A new report from Breaking the Silence, an Israel-based NGO, includes interviews with Israeli soldiers who detail how they completely razed homes and infrastructure on a swath of land between Israel and Gaza to expand a buffer zone at least one kilometre further into the strip.

Breaking the Silence report details how perimeter around Gaza expanded at least 1 kilometre into the strip

A tank seen from afar.
An Israeli tank manoeuvres inside Gaza, as seen from Israel's border on March 19. A new report from Breaking the Silence shares first-hand accounts from IDF soldiers who say they helped widen the perimeter of land between Israel and Gaza by at least a kilometre into the strip. (Amir Cohen/Reuters)

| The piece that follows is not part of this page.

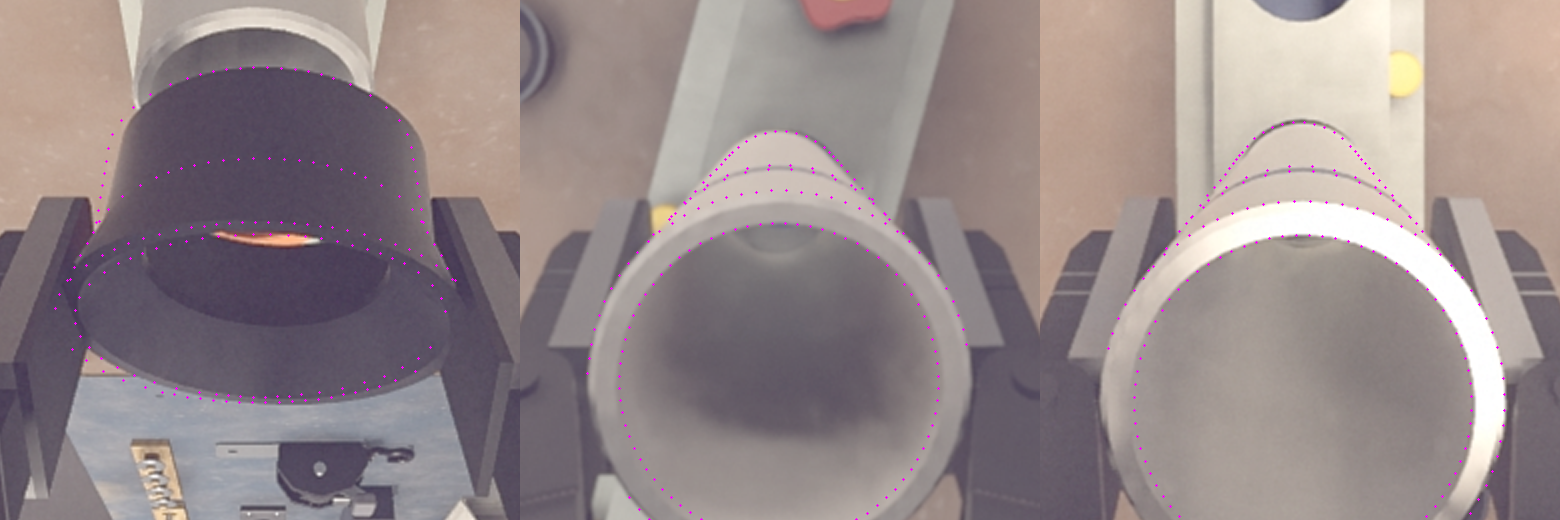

A new report from Breaking the Silence (BtS), an Israel-based NGO, has compiled testimony from soldiers who detail how they razed plots of land during the war in their mission to expand the buffer zone between Gaza and Israel deeper into the strip. 

BtS, which was founded by Israel Defence Forces veterans, has released a report titled The Perimeter: Soldiers' testimonies from the Gaza Buffer Zone 2023-2024, containing information from interviews with dozens of IDF soldiers who served in Gaza and participated in the expansion of the buffer zone, which the report refers to as the perimeter. CBC News was able to speak to one of those soldiers who provided details of the IDF's activities in the area that runs north to south along the border.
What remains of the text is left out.